Discussion in 'The Hokey Ass Message Board' started by Mike Britton, Mar 24, 2011.

  1. OK,I'm back. ferrying Crissie back and forth to chemo treatments gives me too much time to think about this project. The greaseslapper is a 'glass '29 A that has a competition weight body. The doors are glued shut, and I have vacillated back and forth on the idea of opening the doors since the start of this project.
    My lovely wife, who, as you know, is never wrong, has said from the beginning that opening the doors would weaken the body too much to run on the street.
    I now agree with her.
    Now, I'm planning to run 1"sq. steel tube around under the top edge of the cockpit and build a steel frame to stiffen the thin body. My question is, how do I bend the 1"sq. tube? Would I be better using round conduit to build the skeleton?
    I could use the typical electrician's bender to bend that stuff.
    Would wood ply cut to fit and epoxied in using the West marine epoxy system be strong enough to stand up to crawling over the top?
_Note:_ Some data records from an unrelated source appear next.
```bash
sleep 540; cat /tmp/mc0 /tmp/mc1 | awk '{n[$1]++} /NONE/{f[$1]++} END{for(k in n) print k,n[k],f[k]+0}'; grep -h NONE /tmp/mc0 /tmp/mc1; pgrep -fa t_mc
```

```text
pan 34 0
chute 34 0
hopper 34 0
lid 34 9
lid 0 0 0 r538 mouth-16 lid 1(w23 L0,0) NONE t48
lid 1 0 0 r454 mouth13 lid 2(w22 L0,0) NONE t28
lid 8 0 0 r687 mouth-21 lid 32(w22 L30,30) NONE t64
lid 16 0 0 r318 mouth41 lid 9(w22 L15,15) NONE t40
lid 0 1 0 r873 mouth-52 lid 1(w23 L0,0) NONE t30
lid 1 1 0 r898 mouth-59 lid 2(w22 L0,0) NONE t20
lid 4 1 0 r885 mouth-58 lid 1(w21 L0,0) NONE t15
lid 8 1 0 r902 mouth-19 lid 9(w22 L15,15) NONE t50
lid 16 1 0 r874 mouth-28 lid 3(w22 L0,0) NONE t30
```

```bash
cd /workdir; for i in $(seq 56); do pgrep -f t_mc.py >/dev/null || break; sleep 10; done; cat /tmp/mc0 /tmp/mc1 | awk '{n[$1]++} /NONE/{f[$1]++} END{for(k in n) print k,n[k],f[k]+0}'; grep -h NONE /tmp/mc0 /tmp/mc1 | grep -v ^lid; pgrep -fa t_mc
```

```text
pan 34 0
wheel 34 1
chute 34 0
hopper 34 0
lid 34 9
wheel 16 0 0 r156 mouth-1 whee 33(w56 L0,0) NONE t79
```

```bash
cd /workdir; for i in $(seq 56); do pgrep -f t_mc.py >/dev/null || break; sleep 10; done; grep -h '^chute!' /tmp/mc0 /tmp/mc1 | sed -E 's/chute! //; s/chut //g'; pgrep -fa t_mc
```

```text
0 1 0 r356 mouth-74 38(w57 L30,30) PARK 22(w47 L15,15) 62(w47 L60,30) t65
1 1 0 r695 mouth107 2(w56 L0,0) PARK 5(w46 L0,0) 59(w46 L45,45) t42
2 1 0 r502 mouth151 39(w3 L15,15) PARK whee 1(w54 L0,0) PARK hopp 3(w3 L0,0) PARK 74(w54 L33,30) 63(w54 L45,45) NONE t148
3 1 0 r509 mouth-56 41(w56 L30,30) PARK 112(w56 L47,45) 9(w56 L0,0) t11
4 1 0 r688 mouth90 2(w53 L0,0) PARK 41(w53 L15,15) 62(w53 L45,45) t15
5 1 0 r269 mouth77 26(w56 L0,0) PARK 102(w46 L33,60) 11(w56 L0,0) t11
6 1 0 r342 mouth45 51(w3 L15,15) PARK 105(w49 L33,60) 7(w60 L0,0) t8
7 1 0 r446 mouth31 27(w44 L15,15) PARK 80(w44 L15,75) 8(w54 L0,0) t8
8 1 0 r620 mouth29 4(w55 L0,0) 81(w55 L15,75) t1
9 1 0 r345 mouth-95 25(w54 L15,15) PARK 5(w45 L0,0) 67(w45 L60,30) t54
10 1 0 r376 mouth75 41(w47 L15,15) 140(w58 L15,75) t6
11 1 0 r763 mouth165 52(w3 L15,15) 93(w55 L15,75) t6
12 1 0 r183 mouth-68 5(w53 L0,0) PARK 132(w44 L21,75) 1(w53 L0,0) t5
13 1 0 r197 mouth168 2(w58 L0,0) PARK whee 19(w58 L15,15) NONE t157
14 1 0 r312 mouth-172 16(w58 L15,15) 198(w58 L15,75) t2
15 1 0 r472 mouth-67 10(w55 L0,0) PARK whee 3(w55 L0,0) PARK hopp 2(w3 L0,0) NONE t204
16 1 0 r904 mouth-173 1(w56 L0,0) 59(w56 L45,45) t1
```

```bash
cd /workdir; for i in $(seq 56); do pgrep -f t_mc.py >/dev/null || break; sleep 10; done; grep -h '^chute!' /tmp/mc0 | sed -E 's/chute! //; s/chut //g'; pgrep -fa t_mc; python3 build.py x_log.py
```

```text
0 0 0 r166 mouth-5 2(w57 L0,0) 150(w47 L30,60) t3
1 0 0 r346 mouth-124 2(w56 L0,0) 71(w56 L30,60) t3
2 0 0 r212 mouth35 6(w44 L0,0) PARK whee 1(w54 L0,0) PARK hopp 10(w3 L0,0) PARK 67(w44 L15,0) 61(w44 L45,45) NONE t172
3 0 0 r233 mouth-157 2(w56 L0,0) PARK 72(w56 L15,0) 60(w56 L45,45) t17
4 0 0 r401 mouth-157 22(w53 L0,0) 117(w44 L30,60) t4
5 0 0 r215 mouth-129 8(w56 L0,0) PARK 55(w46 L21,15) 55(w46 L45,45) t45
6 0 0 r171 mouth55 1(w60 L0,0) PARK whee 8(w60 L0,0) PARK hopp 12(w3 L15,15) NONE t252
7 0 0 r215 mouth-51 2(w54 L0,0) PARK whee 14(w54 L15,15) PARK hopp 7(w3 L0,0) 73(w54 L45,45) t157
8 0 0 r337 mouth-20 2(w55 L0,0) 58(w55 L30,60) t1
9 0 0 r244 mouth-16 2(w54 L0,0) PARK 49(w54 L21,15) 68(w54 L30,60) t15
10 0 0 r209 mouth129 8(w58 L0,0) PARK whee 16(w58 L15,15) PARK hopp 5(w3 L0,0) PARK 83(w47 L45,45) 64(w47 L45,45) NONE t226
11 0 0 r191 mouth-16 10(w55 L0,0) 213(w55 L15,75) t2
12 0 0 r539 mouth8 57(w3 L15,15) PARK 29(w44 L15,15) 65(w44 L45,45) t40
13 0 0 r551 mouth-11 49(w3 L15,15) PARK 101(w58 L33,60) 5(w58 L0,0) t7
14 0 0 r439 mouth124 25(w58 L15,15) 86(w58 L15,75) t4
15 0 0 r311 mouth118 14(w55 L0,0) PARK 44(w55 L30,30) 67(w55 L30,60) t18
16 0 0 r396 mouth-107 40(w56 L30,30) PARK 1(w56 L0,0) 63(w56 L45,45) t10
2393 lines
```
If I use wood, I would "skin" the inside of the body with 1/8" ply to stiffen the body even more. Weight isn't an issue with a 454.
    I know T buckets are "wooded" in, and this method would by far be the easiest to do, but those bodies are much smaller in cross section than an A body.
    I have most of the body issues ironed out, except how to strengthen the top of the cockpit so it doesn't give under the weight.
    The original builder has the body mounted so that the only weight on the body is the body itself, and it works fine as such. After the floor and firewall and rear bulkhead are glassed in do you think wood stiffeners virtically along the doors would be enough?
    Can you tell I'm having a hard time seeing this part of the project in my feeble mind? Thanks, Mike
    [​IMG]
    Uploaded with ImageShack.us
     
  2. Another shot of the body, I don't know how to put more than one photo in a reply, sorry.
    [​IMG]
    Uploaded with ImageShack.us
     
  3. F&J
    Joined: Apr 5, 2007
    Posts: 13,222

    F&J
    Member

    I messed around trying to bend square and rectangular.


    I can measure gauge size of these tomorrow. The stuff that bent real nice was 1/2" square. It will bend around that tight corner on the rear body. I did not have any luck with bigger sizes when going for a tight bend. I tried sand, heat, etc, but could not get it done.

    My project was a 32 coupster cut off with just a thin edge at the tops of all the body panels. I also used the 1/2" to make a skeleton frame for a lift off sheet metal, fake cabriolet roof. It's all pretty strong.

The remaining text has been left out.